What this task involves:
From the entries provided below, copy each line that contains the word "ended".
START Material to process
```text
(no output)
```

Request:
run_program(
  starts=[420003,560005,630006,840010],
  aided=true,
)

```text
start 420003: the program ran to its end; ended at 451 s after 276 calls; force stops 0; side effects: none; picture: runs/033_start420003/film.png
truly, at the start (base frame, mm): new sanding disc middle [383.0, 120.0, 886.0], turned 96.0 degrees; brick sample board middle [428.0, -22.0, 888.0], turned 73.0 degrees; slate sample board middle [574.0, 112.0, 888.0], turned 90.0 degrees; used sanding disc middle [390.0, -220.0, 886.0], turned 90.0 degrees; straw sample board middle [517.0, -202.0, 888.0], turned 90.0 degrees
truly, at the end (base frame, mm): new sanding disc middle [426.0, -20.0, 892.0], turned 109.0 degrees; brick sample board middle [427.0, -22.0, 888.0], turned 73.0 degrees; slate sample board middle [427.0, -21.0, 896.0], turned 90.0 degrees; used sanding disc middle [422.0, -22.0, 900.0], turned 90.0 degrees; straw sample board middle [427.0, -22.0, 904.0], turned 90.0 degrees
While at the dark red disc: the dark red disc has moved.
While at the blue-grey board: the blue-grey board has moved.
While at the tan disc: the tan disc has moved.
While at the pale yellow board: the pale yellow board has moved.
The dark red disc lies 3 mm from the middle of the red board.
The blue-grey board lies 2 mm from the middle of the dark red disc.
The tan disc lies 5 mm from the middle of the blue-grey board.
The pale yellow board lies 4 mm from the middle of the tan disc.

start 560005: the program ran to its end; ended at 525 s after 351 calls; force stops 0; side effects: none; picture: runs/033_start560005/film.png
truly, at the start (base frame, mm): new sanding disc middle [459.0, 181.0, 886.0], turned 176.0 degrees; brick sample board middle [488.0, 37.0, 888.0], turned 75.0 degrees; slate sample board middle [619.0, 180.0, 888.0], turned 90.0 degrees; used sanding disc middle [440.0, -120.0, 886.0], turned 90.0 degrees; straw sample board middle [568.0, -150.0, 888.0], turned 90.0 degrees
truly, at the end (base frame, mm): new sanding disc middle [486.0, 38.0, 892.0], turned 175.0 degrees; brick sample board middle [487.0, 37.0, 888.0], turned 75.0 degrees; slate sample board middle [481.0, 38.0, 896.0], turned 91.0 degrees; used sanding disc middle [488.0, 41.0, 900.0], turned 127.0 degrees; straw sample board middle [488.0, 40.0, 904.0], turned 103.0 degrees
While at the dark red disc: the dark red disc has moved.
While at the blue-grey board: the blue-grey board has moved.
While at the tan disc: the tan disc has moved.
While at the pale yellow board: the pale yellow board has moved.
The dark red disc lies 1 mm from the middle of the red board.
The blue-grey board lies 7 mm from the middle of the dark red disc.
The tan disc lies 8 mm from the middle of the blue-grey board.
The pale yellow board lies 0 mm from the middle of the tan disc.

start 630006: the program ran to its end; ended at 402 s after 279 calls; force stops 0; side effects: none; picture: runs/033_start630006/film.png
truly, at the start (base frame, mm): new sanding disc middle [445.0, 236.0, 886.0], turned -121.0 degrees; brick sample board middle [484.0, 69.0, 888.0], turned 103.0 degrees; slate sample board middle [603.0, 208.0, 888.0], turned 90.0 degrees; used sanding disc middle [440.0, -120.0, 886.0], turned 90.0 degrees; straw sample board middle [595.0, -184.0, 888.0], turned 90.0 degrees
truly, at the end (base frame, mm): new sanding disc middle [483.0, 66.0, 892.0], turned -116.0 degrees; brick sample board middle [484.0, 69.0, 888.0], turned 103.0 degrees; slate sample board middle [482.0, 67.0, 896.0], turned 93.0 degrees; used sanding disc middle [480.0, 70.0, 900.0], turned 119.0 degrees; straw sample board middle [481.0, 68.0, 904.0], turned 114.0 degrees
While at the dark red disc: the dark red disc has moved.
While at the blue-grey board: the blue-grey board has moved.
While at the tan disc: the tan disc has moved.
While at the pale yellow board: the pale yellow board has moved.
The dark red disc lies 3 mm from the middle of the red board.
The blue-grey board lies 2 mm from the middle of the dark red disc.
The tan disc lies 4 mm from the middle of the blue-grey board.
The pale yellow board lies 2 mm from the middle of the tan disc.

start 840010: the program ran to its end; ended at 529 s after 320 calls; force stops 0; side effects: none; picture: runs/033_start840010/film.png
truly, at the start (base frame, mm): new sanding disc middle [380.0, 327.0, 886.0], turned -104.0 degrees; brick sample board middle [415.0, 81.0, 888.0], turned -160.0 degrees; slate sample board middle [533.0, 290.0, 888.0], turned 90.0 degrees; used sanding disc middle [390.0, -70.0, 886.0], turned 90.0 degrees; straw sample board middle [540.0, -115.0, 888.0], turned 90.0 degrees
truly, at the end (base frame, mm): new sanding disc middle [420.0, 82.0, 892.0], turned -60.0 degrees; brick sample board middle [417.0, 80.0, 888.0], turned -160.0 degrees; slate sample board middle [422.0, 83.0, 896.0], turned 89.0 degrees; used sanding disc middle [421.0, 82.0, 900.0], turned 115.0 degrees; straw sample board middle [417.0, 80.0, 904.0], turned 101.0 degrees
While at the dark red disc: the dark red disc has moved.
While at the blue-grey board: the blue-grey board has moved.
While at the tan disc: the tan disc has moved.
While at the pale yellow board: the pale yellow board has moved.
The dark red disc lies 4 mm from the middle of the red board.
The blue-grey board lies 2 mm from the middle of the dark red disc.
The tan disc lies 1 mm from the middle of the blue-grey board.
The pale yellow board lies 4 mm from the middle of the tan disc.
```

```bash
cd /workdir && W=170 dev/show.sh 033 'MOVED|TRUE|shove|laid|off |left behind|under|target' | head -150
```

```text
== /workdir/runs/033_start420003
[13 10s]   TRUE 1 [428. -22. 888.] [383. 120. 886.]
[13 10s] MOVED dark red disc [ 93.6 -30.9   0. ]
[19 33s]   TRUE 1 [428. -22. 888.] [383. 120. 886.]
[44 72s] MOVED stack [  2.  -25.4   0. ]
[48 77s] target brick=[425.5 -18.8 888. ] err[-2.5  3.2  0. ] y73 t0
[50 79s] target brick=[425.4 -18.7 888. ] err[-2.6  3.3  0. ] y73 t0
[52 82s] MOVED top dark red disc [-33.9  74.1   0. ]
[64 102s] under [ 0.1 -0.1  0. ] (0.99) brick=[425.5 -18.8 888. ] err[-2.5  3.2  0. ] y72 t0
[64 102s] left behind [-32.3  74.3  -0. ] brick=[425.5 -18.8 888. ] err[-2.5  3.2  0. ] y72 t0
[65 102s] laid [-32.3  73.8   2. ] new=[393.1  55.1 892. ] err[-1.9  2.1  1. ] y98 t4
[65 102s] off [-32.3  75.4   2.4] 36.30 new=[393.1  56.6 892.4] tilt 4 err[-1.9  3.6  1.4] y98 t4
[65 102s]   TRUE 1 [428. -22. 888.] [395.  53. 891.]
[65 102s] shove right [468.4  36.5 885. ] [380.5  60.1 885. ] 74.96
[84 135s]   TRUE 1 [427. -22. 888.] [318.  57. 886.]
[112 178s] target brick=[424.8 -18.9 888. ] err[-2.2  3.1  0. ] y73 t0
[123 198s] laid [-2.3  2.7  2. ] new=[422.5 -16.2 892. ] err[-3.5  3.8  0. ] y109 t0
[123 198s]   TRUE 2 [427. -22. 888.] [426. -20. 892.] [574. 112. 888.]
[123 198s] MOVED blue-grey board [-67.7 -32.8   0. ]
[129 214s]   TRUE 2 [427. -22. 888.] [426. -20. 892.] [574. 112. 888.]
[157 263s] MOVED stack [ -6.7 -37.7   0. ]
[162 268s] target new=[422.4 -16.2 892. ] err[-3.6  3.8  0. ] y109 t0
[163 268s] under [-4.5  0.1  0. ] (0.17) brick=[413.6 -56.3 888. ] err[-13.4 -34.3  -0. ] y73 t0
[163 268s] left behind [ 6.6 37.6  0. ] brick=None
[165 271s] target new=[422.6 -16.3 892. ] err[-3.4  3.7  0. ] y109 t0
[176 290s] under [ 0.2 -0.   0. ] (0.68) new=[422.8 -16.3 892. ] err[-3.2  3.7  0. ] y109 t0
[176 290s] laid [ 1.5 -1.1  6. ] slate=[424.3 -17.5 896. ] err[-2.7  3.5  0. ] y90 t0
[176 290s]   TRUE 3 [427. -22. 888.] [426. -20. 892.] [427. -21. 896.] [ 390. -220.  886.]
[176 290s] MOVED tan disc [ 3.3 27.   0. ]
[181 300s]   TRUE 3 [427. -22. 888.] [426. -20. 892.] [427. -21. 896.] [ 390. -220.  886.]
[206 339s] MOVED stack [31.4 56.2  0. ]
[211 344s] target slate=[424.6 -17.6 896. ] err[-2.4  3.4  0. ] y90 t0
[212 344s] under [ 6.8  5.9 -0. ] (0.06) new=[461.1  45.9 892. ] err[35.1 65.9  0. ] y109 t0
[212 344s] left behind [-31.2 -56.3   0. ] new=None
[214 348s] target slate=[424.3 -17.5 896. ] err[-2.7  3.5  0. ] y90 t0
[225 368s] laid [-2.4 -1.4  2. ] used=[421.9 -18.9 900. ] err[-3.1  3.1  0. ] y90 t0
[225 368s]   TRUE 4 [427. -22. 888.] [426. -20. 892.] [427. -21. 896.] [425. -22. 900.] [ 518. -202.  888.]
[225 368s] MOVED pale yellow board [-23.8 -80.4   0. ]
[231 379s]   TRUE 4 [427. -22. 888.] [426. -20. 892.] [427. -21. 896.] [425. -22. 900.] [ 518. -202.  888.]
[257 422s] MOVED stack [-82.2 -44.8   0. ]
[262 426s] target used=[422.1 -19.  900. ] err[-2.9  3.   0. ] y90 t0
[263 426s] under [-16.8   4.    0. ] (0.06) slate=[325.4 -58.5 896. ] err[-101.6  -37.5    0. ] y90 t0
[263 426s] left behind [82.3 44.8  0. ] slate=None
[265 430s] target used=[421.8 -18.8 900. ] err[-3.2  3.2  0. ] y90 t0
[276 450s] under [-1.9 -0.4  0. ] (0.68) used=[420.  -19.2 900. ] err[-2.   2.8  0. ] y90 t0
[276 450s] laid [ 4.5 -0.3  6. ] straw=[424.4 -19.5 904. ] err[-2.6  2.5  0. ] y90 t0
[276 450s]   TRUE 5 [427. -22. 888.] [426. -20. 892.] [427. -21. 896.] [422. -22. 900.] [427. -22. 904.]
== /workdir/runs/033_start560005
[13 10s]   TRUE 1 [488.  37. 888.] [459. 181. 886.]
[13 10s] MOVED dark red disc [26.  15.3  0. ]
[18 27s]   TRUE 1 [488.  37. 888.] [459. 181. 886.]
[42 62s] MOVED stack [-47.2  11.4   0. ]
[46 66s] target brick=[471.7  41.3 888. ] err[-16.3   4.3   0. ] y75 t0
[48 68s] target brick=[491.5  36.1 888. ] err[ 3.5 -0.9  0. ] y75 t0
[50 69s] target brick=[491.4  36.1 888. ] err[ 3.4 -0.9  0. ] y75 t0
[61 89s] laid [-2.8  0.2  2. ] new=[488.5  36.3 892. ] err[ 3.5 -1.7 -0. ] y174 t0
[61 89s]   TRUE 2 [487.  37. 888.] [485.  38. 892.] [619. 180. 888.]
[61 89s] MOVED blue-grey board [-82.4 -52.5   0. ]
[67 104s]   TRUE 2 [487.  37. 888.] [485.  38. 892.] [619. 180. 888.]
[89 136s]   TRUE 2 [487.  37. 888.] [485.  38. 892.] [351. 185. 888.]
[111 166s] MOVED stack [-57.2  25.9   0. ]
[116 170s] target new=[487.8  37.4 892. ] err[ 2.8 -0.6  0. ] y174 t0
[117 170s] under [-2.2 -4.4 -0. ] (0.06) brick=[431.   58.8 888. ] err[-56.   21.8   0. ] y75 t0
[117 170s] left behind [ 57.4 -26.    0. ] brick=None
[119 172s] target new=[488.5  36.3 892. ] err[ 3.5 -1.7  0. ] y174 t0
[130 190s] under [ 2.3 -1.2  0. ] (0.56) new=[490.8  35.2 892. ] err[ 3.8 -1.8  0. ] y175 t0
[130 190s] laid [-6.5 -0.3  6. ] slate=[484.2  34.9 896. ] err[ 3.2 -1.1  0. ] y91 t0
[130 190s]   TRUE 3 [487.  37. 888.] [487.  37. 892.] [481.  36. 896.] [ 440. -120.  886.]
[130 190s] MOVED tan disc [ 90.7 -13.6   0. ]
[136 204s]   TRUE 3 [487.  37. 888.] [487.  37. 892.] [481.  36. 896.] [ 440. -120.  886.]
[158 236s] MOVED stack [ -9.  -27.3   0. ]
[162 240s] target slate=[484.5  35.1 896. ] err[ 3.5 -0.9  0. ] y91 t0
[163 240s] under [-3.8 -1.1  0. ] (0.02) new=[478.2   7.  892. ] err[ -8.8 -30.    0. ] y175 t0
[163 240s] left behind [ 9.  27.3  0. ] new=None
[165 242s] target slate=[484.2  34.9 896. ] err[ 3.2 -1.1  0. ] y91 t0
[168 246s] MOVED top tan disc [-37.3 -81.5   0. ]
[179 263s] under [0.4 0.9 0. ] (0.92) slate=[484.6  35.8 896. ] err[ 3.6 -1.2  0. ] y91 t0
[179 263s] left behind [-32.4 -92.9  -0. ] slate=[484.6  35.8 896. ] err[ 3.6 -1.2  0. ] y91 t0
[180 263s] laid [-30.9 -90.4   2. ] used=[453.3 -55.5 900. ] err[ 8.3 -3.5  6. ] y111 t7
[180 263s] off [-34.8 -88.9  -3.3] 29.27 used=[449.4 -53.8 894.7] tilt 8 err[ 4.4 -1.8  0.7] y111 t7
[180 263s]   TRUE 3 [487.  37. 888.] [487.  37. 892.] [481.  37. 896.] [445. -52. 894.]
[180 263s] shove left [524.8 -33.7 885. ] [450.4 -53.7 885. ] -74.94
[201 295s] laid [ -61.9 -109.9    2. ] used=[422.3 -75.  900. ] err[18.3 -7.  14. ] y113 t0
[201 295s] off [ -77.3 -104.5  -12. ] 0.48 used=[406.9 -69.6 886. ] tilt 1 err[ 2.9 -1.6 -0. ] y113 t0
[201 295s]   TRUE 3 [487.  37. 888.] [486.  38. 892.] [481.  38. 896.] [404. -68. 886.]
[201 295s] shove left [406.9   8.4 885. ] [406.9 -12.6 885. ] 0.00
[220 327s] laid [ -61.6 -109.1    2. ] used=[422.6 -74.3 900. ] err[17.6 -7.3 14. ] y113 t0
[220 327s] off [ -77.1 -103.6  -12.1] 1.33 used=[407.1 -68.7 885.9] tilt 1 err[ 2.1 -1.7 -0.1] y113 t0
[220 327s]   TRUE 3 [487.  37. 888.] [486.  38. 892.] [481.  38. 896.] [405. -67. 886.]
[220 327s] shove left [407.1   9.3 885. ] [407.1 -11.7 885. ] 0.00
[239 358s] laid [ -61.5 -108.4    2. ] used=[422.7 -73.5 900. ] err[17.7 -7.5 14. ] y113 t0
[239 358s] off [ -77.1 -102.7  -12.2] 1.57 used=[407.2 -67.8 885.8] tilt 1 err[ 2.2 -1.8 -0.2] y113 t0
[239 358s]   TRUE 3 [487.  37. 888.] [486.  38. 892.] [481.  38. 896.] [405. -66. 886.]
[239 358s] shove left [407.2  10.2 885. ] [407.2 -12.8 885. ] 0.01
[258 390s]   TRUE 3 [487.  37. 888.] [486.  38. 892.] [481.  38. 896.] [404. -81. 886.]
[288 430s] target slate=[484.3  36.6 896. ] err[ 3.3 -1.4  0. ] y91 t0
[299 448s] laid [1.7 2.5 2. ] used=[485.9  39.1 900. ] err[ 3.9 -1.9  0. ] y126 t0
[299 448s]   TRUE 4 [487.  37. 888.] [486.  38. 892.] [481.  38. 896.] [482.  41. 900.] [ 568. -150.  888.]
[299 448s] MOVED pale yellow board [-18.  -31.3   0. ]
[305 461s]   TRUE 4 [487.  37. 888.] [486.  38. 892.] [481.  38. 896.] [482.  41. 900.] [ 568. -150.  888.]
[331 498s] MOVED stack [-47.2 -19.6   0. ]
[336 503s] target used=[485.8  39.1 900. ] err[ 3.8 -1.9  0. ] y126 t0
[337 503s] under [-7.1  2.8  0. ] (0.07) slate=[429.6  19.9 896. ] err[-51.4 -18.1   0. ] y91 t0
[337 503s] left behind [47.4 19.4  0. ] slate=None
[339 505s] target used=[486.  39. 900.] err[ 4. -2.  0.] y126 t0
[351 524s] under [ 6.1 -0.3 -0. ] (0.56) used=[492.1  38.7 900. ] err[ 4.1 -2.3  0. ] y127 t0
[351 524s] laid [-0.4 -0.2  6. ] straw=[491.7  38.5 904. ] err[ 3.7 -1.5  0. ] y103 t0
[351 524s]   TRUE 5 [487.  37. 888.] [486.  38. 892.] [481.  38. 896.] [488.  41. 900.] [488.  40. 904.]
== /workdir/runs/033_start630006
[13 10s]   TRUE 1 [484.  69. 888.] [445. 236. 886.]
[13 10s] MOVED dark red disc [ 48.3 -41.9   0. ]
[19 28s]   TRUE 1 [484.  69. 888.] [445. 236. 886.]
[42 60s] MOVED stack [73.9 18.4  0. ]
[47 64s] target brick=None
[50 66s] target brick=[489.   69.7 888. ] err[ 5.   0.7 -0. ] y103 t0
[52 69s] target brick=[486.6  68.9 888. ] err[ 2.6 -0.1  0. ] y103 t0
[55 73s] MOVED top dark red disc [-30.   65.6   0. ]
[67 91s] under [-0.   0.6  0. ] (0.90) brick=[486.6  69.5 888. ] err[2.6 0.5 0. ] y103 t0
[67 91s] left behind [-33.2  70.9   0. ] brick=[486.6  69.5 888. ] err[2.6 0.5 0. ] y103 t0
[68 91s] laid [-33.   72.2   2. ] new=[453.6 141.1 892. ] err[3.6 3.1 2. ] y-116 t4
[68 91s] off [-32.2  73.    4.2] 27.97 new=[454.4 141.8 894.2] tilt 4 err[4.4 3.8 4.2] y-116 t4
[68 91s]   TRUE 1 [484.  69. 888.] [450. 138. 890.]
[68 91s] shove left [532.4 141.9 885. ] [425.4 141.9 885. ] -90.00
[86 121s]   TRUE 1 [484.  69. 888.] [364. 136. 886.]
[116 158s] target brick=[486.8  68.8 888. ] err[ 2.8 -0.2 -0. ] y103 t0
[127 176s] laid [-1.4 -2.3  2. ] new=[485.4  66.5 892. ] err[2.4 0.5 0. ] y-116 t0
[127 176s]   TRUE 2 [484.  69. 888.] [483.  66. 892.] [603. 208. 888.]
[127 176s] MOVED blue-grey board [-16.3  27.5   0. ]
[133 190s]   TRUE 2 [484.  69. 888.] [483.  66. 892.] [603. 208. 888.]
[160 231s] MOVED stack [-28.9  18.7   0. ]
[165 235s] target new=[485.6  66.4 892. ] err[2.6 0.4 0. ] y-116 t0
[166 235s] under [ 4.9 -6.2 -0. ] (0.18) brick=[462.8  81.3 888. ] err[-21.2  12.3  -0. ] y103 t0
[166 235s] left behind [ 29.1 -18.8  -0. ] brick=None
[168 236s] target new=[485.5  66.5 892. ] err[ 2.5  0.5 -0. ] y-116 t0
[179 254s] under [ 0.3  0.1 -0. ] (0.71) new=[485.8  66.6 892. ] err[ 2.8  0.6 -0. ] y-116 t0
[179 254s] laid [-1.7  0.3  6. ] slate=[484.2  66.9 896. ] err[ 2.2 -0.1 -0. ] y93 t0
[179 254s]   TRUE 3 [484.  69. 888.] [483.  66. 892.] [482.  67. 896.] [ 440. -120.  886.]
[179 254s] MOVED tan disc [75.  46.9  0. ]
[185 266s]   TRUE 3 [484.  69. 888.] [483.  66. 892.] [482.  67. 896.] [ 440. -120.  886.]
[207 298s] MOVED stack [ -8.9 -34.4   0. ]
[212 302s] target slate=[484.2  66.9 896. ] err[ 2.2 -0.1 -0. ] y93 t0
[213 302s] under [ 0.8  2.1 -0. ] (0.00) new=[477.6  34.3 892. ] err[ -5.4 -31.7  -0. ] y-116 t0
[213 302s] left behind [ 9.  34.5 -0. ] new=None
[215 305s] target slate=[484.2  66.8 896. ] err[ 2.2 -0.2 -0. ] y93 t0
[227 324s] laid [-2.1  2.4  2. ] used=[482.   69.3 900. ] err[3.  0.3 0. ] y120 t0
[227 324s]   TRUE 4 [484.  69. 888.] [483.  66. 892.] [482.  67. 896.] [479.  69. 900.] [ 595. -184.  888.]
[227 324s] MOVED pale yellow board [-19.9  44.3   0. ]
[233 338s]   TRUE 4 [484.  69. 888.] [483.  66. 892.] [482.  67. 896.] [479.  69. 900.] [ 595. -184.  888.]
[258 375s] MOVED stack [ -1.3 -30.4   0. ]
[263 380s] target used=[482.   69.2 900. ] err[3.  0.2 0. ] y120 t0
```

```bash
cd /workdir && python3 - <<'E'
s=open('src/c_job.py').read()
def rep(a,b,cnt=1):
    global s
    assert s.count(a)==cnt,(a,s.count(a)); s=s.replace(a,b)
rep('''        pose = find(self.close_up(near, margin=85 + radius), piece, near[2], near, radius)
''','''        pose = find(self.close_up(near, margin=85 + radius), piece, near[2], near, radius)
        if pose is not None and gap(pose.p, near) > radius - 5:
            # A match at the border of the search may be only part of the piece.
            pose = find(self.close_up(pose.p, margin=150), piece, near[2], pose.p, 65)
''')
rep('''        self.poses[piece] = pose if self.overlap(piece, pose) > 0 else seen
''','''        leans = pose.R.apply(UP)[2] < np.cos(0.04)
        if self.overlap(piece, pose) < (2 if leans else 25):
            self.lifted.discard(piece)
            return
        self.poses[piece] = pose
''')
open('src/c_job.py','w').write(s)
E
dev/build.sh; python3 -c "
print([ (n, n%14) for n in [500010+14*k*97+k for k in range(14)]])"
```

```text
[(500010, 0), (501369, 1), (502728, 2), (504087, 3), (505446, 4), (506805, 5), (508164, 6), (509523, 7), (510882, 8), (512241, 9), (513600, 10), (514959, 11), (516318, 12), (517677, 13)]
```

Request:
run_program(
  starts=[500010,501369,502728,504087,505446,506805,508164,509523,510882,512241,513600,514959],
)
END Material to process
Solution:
start 420003: the program ran to its end; ended at 451 s after 276 calls; force stops 0; side effects: none; picture: runs/033_start420003/film.png
start 560005: the program ran to its end; ended at 525 s after 351 calls; force stops 0; side effects: none; picture: runs/033_start560005/film.png
start 630006: the program ran to its end; ended at 402 s after 279 calls; force stops 0; side effects: none; picture: runs/033_start630006/film.png
start 840010: the program ran to its end; ended at 529 s after 320 calls; force stops 0; side effects: none; picture: runs/033_start840010/film.png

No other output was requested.